TDP Genel Başkanı Atlı KIB-TEK’in tüm saldırılara karşı yaşatılması gerektiğini belirtti
GÜNDEMToplumcu Demokrasi Partisi (TDP) Genel Başkanı Mine Atlı, Kıbrıs Türk Elektrik Kurumu’nun (KIB-TEK) tüm saldırılara karşı yaşatılması gerektiğini belirtti.
Yazılı açıklama yapan Atlı, KIBTEK’in uzun bir zamandır ‘üç-beş şirketin çıkarı için yozlaşmış bürokrasi tarafından yönetilmekte olduğunu’ iddia ederek, buna ses çıkarması gerekenlerin ise ‘eylemsizliğini ve sessizliğini koruduğunu’ ileri sürdü.
Atlı, “Kurumların özelleştirilmesi halkın egemenliğine engel teşkil eder. Bu nedenle KIBTEK tüm saldırılara karşı yaşatılmalı’’ ifadelerini kullandı.
Ülkede enerji talebinin her yıl için artış gösterdiği gerçeğine rağmen kuruma yatırımın bilinçli olarak engellendiğini savunan Atlı, bunun tek amacının 2024’de bitecek AKSA sözleşmesinin üretim payının daha da çok artırılarak yenilenmesi olduğunu iddia etti.

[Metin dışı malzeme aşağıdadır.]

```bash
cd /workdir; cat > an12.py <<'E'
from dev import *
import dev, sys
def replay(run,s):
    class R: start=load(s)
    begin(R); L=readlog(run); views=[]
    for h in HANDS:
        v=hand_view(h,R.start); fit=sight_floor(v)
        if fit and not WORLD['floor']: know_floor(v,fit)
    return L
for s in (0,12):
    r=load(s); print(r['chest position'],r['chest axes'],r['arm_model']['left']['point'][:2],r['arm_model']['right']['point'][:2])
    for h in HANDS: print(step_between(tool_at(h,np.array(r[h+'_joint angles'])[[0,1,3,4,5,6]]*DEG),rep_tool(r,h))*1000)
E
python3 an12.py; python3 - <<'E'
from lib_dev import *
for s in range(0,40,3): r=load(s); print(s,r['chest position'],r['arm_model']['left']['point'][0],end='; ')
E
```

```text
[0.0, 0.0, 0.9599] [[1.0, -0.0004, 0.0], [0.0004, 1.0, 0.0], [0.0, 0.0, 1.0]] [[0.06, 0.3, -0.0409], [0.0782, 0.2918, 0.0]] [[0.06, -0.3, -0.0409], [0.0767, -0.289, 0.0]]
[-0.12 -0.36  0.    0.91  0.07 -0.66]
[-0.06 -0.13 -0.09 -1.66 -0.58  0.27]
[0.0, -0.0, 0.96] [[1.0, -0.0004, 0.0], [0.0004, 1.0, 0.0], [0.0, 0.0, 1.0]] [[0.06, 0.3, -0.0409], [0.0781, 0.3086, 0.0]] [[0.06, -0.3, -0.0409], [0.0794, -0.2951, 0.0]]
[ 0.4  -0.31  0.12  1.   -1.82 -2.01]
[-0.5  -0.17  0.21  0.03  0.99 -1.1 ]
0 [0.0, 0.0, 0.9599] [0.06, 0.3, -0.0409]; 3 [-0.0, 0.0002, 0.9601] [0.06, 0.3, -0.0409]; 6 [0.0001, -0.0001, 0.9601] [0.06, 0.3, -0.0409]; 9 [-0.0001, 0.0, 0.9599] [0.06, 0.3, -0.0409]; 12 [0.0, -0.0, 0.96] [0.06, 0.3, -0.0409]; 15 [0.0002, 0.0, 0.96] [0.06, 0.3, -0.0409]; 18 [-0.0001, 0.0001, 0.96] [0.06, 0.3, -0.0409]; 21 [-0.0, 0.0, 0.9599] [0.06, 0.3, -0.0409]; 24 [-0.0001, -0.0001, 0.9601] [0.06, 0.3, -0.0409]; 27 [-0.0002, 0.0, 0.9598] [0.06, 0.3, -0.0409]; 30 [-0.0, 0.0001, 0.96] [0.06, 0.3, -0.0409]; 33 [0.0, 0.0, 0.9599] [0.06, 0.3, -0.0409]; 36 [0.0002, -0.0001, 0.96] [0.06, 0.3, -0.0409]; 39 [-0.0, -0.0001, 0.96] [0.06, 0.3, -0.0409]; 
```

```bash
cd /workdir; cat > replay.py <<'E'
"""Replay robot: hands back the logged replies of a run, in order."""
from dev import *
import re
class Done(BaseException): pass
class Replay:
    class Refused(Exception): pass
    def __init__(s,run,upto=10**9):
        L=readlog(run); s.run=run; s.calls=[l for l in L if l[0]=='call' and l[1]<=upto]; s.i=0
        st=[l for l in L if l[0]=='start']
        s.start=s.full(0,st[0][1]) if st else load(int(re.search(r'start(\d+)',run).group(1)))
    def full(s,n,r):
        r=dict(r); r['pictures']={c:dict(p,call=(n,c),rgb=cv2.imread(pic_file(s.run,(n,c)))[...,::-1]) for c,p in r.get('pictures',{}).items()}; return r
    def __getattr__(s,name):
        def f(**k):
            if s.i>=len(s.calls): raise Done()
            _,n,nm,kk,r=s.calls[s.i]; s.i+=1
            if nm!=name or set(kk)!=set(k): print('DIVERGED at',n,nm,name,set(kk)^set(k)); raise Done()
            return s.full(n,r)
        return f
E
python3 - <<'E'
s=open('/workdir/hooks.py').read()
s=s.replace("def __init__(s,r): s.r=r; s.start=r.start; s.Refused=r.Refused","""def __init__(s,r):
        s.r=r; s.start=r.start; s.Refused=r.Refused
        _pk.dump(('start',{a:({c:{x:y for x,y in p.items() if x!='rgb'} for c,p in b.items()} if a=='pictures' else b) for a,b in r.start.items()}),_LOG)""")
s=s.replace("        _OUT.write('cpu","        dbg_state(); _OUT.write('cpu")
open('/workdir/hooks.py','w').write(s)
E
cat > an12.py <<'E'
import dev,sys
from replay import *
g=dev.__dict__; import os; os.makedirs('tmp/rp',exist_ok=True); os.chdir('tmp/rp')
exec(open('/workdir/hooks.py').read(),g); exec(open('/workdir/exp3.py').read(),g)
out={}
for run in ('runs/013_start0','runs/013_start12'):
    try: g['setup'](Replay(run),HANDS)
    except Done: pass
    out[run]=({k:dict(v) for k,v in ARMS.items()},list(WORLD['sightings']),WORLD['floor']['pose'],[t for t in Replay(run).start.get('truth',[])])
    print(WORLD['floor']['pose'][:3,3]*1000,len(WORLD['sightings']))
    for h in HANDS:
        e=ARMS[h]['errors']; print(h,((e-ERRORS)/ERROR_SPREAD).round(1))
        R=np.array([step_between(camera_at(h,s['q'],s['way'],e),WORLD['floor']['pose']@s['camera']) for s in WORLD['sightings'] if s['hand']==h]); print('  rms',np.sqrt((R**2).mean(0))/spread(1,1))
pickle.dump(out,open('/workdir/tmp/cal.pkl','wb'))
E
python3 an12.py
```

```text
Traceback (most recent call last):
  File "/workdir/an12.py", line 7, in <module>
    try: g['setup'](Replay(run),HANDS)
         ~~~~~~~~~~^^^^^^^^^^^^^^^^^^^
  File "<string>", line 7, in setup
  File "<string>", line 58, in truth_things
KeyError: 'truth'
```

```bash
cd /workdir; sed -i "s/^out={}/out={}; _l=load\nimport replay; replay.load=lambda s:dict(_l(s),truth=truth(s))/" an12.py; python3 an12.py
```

Atlı, TDP’nin hedefinin; KIBTEK’in şaibelerden uzak, kirli ittifaklardan arınmış bir şekilde özerk bir yönetim anlayışı ile ülke için ödenebilir ve temiz enerji üretimi yapması olduğunu kaydetti.
TDP enerji komitesinin yaşananları sürekli izlediğini belirten Atlı, ‘toplumun kanını emen bu kirli ilişkilerin üzerine TDP iktidarında korkusuzca gidileceğini ve kamu görevini kötüye kullananların, şirketler ile işbirliği içerisinde olanların yargılanması için siyasi irade göstereceklerini’ açıkladı.
-Öneriler
Açıklamasında TDP’nin önerilerine yer veren Atlı, şunları kaydetti:
“Elektrikte özelleştirme değil, kamulaştırma olmalıdır. Acilen, üretim açığını ortadan kaldıracak gerekli kaynağın (banka borcu dahi olsa) oluşturulup yatırımın yapılması. Bu konu ise şeffaf bir şekilde halk ile paylaşım yapılması gerekir. Yatırım yapılmazsa, 2024 Mart ayında Aksa sözleşmesi bittiğinde 140 MW’lık yeni bir açık daha oluşacaktır. Yatırım yapılmaması durumunda özel sektöre üretimin devri kaçınılmaz olacaktır ve AKSA istediği koşullarda yeni sözleşme hazırlayacaktır.
Tüketim değil, verimlilik teşvik edilmeli. Ödenebilir ve temiz enerji üretilmeli. Bağımsız kişilerden oluşacak bir bilirkişi ekibi (3-5 kişi, tercihen yurt dışı) tarafından kurumun analiz edilmesi, kısa, orta ve uzun vadede yapılması gerekenlerle ilgili bir envanter ve yol haritası belirlenmesi. Modern çalışma hayatında olması gereken idari ve personel yapısının önerilmesi.”